Joseph Stalin, well-read empath

Originally published at: Joseph Stalin, well-read empath | Boing Boing


Please don’t make me click a link to unherd, as vile a pool of alt-right faux-centrism as there is


Nothing here truly implies that Stalin was empathic. Not even the article, unless I misread, of course. Just citing a source that reading fiction may improve empathy.

Does it, even?

I read fiction for entertainment. Not as much as I used to, but still. Yet I think I don’t take a lot of empathic learning from them. Nor from movies. I get their messages, but they don’t move me lot. That some people say “This and that fictional account made me think about disadvantaged group X” is something I can’t really understand.

Something like Extensive Data Shows Punishing Reach of Racism for Black Boys - The New York Times is much more meaningful - in this regard - to me.


All of humanity was an intellectual abstraction to Stalin. One of the reasons I believe the famous quote “a single death is a tragedy, a million deaths are a statistic" is only an attribution is that he never had any problem sending people who might roughly be termed friends and family to be imprisoned or killed.

He as an extreme example of the economist – of any ideological leaning – who sees actual humans and their actual needs as pesky confounding factors interfering with his grand vision. He just had more powerful and blunter totalitarian tools with which to enforce it than do international organisations (like the WTO) or proxy dictators (like Pinochet).

Empathy, as most people grasp the concept, is not really in play here.

Fiction can provide a valuable gateway to empathy with the Other for a lot of people. Like non-fiction and academic studies, though, it’s nothing more than a gateway. One has to be capable of seeing humans as humans, living and breathing and vulnerable and flawed and worthy of compassion none-the-less. Stalin was incapable of doing that.


Joseph Stalin, well-read empath psychopath



My thought exactly.

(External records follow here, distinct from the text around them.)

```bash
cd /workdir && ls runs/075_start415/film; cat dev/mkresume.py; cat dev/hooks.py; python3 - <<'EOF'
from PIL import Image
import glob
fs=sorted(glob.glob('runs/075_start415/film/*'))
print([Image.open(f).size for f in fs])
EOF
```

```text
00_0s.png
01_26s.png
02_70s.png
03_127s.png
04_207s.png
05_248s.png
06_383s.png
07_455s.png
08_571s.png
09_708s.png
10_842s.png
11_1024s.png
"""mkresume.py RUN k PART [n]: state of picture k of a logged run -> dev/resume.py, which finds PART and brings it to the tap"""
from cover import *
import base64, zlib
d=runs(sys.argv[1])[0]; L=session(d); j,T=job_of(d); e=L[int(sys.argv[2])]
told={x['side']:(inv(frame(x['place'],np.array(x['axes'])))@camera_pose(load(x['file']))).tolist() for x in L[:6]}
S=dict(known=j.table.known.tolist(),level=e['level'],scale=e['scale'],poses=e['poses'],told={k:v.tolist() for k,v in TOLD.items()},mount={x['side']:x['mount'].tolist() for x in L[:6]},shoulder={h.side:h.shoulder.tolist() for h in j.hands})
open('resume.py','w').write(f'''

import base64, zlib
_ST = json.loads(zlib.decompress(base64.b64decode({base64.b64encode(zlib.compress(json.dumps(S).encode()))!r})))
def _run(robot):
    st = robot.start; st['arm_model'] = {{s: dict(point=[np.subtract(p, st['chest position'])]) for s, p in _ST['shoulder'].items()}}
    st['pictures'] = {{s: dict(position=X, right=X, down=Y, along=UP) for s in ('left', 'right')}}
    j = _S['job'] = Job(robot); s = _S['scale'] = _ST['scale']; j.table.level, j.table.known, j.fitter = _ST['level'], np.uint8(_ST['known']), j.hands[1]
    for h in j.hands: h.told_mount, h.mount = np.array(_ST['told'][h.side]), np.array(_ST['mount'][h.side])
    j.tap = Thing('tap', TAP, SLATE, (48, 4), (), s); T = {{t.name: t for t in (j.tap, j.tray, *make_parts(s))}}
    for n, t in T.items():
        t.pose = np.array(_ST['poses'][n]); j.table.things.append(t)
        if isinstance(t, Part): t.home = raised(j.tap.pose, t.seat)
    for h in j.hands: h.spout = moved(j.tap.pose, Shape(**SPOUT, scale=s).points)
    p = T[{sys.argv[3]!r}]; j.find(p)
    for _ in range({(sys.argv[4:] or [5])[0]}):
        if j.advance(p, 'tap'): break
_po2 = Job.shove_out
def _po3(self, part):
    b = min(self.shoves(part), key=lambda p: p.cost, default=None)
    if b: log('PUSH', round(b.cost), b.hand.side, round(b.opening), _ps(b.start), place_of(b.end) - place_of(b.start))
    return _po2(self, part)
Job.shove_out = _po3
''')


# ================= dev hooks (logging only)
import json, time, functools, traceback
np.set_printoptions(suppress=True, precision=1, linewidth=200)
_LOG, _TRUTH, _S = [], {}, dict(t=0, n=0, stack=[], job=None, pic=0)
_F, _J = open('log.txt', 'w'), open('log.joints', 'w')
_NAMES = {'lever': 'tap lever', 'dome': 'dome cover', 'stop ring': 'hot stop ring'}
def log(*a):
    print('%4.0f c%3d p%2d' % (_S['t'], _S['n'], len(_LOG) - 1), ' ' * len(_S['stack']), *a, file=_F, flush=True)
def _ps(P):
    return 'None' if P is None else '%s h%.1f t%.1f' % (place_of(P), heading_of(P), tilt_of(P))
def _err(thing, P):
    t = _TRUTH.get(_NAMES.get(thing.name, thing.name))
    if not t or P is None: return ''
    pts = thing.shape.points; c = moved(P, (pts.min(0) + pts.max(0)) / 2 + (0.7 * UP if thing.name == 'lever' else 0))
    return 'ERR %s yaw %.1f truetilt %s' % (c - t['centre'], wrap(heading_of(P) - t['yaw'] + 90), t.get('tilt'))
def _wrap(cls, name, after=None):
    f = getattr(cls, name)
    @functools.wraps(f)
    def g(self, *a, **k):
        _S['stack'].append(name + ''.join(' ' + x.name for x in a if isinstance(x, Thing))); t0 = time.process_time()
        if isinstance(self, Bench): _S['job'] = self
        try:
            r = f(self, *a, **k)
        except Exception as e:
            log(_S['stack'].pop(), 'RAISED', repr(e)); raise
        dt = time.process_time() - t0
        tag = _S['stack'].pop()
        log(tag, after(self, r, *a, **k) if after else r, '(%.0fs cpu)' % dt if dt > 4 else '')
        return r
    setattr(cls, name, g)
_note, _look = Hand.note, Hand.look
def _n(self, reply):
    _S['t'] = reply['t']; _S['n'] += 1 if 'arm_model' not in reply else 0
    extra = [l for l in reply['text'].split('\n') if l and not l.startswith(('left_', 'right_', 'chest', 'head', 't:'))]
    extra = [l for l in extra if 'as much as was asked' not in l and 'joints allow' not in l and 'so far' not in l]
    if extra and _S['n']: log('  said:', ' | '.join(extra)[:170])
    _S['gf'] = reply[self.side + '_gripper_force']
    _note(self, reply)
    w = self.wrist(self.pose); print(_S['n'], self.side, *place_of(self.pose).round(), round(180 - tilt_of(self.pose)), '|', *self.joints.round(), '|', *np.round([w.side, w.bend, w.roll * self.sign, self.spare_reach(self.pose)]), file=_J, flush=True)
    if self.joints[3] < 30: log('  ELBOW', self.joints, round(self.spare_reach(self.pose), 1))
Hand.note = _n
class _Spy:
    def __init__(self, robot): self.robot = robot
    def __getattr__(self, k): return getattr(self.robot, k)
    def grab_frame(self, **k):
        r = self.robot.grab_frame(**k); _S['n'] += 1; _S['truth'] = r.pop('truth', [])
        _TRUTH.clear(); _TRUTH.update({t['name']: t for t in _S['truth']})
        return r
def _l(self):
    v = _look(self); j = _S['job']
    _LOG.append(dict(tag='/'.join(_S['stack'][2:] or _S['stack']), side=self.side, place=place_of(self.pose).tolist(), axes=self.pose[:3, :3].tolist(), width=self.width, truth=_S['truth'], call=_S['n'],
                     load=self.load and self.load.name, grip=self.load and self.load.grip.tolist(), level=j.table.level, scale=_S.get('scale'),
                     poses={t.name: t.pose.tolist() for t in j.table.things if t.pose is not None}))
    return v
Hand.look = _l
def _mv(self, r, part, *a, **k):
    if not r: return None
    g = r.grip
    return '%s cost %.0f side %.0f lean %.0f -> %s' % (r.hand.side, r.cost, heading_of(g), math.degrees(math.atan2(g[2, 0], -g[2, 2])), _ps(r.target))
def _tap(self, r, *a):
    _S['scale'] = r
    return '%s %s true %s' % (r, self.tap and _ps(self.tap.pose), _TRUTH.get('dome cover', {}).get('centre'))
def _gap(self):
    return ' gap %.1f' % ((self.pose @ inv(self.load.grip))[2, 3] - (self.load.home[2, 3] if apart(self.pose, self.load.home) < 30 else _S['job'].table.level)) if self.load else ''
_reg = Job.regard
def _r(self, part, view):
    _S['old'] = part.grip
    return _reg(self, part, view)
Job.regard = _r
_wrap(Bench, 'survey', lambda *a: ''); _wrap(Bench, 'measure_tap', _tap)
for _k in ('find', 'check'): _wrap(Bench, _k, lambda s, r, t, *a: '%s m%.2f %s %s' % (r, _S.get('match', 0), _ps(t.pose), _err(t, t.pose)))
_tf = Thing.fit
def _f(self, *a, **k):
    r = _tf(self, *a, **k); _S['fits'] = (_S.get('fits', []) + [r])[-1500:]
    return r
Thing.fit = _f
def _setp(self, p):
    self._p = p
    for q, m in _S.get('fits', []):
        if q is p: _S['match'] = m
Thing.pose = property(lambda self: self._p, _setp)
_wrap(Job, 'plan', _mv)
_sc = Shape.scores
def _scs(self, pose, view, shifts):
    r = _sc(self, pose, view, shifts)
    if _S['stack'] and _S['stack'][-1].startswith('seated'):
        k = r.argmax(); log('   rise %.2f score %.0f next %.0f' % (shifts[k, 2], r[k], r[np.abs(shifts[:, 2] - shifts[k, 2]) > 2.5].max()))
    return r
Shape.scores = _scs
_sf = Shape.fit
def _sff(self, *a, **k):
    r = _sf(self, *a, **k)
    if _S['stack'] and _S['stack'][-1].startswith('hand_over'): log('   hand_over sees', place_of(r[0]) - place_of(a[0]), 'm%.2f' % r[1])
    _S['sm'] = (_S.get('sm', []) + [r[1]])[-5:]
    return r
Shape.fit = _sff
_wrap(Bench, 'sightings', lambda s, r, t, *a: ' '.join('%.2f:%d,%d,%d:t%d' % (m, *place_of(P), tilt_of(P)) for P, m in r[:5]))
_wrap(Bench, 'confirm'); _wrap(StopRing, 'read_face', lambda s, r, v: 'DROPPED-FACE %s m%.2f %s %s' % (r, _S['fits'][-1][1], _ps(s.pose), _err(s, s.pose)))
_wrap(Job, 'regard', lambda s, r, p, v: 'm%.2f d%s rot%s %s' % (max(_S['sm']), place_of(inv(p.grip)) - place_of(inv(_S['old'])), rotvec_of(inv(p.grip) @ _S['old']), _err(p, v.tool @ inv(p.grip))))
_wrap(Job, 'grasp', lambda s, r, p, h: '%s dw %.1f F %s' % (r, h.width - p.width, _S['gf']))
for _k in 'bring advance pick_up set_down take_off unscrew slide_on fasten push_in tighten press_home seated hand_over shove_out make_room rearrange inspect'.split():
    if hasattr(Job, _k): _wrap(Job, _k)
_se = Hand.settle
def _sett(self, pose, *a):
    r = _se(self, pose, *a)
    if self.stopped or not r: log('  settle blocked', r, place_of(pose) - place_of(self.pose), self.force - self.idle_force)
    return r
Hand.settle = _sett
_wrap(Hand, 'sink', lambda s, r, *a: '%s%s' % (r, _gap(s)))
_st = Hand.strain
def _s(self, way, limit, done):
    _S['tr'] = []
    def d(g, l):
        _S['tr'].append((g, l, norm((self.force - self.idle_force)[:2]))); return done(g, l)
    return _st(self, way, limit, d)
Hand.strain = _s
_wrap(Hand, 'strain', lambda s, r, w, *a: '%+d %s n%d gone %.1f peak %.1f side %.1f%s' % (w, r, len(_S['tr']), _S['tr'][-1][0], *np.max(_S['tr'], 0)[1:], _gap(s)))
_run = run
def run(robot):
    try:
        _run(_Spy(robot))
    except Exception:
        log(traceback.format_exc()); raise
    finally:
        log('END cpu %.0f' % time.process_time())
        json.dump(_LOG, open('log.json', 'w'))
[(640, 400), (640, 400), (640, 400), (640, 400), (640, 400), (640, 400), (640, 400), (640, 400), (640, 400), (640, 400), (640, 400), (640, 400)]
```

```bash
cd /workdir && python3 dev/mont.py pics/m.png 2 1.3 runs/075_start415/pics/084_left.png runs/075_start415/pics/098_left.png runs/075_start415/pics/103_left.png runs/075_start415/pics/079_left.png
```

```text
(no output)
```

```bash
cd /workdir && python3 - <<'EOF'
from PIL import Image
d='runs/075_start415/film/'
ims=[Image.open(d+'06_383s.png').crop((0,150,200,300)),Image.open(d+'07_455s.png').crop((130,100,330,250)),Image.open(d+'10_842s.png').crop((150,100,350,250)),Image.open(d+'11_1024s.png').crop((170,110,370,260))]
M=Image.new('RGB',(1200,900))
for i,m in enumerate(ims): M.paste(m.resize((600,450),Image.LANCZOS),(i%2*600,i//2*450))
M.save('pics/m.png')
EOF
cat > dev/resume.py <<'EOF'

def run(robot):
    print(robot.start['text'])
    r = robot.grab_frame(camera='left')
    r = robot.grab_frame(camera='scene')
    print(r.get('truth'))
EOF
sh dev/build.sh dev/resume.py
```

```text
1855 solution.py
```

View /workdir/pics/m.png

IANAP (I am not a psychologist) but my vague sense was that psychopaths are fully capable of understanding and even empathizing with the thoughts and emotions of other people, they just don’t feel bad about hurting those other people. But I suppose there doesn’t seem to be anything particularly novel about saying “Stalin was a psychopath” so we get articles like this.


Umm so, correct me if I’m wrong, but a quick glance at the article makes me think it’s arguing this:

  1. Reading cultivates empathy
  2. Stalin read a lot
  3. Thus Stalin was very empathic
  4. Stalin was also bad
  5. Therefore empathy is bad?

The solution, I guess, is that you shouldn’t read. Which is why I didn’t read the thing very closely.

I would like to state that it also seems highly improbably that people who are illiterate have very little empathy, so the premise of “reading ⇒ empathy” seems fishy to me.

ETA: I think this article is also making the mistake of confusing intellectual empathy (understanding others’ feelings) with affectual empathy (feeling others’ feelings). Determining the presence of the latter is quite difficult, to say the least. It’s also a mistake to assume that having either type of empathy is a necessary and sufficient condition for not doing fucked up shit.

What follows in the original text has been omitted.